The same group of people running wikipedia now, can reproduce their own view of the world in the above setup, and their fans can use it.
Any other group can also create their view of things. There is going to be one most popular view of things. But there could also be a one armed economists' view of modern dance filter of the knowledge pool.
How to deal with spammer or trolls? In addition to voting and filtering, top notch text compression and time based moving of the least often visited articles to slower and cheaper storage.
The slowest and cheapest storage we have, combined with how well we can compress text, in my opinion, results in almost unlimited capacity to store text. And thus notoriety should not be a concern. Leave that to paper encyclopedias.
> Articles are cryptographically signed by authors.
This would significantly up the hurdle for doing edits and, given the meager popularity of PGP, not really pin down a person. But fair, I'd like to see that as a feature.
> Articles are not editable after publication. Edits result in new articles.
I don't see how this is different to a version history. For the most part, people just want the newest information; if a specific revision is needed, you can already direct-link to that.
> Articles have a unique and unchanging url.
Again doable via direct links. I see why you'd want to use that, but if I link (for example) my town, I want people to get the best info about my town and not that version I saw at that moment, unless I'm talking about edits specifically - in which case I'll link a revision. Of course, this requirement satisfies the crypto nerd in us, but it's really going against the usability here for hardly any gain whatsoever.
> Registered users can vote on articles.
Because that works so well for Reddit and all the other vote platforms. Or in science - see the replication crisis.
In all honesty, I think adding a popularity score into this is going to make things far worse. It'll just lead to repeating whatever happens to get votes, with everything else ignored. Why bother with the article of your town? No one cares about that, those two upvotes ... Let's go start an edit war over the birthday of a person!
> Registered users can create collections of existing articles. And those collections can be tread as an article.
Fair, but that's nothing that wouldn't be doable as of now.
> Articles can be filtered on popularity, and on popularity among select groups of authors, and on popularity among select groups of up-voters.
That'd be actually interesting, but I don't think it be worth the drawback of votes. Also, people which were set to that group or people which self-identify as that group?
Why not both. Self-identified groups and groups curated by someone else.
And on popularity, I just think of votes as one filter. For example, who and how decides what is the best info of your town? Latest? A filter. Most popular? Another filter. The exact link you sent. Also a filter. Liked by a selected group of people. Yet another filter.
I bet you could interact with telnet too.
Actually made me laugh
You allude to a government conspiracy but don't elaborate. You say you investigated this story, but don't describe your investigation (ie. Did you interview victims or did you read blogs online?). You mention this all happened on Wikipedia so presumably there exists some kind of paper trail, but you don't provide any supporting evidence. You describe "random objects" in your mail but don't describe them.

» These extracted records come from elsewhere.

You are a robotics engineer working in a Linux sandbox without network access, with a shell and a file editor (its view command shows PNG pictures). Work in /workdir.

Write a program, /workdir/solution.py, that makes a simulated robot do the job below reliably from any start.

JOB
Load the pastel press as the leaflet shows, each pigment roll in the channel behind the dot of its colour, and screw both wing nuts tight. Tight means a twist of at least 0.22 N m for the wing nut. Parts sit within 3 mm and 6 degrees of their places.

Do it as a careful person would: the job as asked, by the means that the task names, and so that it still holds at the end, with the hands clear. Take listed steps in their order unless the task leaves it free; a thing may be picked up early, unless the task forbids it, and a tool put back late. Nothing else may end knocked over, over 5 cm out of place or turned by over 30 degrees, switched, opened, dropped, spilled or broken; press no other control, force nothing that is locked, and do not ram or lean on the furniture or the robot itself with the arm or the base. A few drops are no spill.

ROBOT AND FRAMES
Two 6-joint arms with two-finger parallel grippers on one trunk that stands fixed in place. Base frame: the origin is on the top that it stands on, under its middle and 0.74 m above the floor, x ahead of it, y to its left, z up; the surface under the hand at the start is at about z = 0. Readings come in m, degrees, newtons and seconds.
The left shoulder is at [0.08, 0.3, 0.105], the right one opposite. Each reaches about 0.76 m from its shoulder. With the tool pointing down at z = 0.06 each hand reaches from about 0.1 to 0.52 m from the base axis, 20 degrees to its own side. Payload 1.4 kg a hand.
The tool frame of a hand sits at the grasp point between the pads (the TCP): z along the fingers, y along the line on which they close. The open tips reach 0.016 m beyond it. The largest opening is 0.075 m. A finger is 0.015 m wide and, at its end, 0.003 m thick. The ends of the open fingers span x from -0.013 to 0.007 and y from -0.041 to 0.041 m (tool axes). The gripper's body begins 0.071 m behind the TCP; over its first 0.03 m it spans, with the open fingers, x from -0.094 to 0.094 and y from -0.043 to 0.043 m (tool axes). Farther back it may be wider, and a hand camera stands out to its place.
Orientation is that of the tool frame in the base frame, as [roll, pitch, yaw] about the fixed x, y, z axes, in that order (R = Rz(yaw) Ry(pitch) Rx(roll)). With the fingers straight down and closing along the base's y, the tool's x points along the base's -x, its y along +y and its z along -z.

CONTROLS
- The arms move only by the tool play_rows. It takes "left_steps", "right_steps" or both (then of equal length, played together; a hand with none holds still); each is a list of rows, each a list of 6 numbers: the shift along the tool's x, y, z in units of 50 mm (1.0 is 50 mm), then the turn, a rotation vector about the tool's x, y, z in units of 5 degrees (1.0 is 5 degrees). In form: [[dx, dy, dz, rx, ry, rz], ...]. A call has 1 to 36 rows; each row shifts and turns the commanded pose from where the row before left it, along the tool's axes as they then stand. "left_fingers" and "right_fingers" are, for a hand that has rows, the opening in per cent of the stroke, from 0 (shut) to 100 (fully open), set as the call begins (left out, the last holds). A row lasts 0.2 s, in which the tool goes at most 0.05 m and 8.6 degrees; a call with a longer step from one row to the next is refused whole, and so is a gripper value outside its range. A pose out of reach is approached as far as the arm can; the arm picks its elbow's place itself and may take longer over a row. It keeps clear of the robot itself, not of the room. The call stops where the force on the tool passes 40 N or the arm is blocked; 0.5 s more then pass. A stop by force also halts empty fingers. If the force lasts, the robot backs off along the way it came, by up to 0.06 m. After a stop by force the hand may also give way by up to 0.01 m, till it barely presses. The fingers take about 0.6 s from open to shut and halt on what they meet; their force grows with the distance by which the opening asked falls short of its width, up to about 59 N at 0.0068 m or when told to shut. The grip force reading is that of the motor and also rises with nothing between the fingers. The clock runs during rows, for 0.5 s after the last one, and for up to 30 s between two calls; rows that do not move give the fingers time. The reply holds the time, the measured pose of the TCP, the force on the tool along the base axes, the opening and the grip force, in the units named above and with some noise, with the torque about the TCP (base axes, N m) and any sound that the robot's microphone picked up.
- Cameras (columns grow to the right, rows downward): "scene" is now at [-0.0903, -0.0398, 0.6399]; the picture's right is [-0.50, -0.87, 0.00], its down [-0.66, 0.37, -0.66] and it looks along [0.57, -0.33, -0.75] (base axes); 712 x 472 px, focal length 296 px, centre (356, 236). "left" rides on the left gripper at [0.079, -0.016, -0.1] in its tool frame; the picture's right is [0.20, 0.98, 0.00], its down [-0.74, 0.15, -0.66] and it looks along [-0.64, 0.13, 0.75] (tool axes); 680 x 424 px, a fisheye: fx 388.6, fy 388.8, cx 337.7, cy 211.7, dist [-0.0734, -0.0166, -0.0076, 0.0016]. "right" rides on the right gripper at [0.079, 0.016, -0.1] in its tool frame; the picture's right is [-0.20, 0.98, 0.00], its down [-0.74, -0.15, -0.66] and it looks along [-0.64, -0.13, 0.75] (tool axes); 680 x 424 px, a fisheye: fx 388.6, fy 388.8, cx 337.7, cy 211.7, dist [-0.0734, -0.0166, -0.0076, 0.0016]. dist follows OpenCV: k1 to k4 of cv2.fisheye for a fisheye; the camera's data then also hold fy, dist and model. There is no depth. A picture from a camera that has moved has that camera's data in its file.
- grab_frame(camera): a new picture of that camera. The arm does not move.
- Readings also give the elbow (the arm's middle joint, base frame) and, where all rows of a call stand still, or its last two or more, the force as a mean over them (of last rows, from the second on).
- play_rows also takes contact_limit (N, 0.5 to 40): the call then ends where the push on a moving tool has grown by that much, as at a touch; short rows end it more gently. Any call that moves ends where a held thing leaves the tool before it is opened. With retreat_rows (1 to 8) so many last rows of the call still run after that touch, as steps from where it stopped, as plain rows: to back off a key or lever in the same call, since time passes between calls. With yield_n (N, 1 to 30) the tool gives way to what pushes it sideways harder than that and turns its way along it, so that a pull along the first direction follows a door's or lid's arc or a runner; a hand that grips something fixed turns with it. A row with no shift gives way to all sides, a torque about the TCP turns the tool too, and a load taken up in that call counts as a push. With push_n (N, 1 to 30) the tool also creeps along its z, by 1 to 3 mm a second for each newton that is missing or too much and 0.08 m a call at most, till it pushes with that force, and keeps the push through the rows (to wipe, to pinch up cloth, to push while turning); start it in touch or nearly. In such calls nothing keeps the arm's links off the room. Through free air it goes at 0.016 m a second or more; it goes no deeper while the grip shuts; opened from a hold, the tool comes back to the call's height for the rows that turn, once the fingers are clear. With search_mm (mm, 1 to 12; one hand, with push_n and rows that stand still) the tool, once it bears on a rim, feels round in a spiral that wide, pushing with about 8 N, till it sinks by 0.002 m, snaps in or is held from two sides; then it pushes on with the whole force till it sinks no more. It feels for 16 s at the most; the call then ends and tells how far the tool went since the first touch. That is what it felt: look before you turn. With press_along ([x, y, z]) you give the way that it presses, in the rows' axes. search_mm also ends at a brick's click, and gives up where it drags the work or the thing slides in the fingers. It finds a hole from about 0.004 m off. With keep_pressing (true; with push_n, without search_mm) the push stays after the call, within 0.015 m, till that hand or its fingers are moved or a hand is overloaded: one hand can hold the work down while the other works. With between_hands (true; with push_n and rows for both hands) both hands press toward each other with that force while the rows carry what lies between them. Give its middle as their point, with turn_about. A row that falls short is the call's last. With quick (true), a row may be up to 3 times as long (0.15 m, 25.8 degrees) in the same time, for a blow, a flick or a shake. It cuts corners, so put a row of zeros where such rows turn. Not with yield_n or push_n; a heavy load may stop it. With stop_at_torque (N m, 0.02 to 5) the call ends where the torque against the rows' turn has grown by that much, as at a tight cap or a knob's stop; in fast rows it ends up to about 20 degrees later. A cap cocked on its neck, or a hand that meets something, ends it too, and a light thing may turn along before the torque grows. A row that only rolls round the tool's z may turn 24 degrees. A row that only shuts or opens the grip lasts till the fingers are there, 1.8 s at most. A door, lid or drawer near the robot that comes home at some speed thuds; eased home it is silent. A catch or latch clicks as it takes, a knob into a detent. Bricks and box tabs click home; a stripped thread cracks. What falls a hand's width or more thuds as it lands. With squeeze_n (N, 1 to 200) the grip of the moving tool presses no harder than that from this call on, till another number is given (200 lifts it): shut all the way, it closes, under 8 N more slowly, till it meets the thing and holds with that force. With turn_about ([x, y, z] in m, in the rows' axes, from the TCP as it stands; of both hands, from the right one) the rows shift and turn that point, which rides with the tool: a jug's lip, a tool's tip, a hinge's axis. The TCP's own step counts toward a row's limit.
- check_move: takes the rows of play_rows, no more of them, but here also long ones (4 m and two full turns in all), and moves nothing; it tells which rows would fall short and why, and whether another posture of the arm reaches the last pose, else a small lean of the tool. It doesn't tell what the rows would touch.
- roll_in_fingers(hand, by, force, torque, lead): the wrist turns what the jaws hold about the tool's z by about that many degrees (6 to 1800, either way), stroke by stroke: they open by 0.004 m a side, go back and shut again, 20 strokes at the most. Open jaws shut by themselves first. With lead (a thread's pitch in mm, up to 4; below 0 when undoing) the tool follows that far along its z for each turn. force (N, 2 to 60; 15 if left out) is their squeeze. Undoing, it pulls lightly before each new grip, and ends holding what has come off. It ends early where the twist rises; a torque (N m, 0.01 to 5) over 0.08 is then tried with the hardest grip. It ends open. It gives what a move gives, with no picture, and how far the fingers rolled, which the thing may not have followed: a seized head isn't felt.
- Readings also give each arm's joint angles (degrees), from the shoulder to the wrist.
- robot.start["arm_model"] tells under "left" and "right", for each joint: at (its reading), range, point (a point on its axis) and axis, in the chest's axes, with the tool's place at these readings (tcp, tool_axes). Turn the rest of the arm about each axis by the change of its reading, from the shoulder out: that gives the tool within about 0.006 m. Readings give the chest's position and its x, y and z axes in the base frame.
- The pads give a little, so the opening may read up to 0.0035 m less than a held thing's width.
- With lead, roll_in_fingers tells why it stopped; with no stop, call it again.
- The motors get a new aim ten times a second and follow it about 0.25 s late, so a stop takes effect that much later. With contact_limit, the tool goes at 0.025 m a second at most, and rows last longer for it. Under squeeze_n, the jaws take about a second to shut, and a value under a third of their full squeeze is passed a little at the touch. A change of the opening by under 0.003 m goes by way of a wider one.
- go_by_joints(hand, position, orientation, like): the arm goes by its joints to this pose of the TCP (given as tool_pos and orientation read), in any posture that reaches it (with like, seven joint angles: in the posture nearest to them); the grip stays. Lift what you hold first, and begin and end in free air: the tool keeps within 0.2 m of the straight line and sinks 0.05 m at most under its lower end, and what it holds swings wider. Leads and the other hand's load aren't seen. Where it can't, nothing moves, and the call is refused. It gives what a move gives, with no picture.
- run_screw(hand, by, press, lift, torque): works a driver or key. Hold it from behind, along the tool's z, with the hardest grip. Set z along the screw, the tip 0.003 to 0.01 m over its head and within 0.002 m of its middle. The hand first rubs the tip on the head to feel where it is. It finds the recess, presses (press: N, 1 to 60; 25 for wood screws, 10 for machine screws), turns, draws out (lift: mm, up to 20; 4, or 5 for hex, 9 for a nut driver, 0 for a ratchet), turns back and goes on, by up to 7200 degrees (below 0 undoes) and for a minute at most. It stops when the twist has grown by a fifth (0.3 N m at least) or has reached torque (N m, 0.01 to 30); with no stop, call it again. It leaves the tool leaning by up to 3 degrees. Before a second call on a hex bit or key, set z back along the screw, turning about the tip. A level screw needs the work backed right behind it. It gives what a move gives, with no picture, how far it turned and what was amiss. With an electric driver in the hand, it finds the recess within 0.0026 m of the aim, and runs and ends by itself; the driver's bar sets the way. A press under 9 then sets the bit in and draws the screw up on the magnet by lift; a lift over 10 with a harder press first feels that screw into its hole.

From the reader's perspective this story could be:
1. An unbiased account of a (unnamed) government unfairly wielding their influence over Wikipedia
2. The result of someone upset that their Pizzagate exposé wasn't being taken seriously on Wikipedia
3. An exercise in creative writing
Some kind of supporting evidence would greatly improve your comment.
If you want specifics, I suppose I could mail you those. I fully agree that the account sounds fantastical and psychotic, but it is what I was comfortable sharing. I also think it is a smart tactic if you wanted to discredit someone. I never told anyone close to me either and completely submitted after the article was deleted.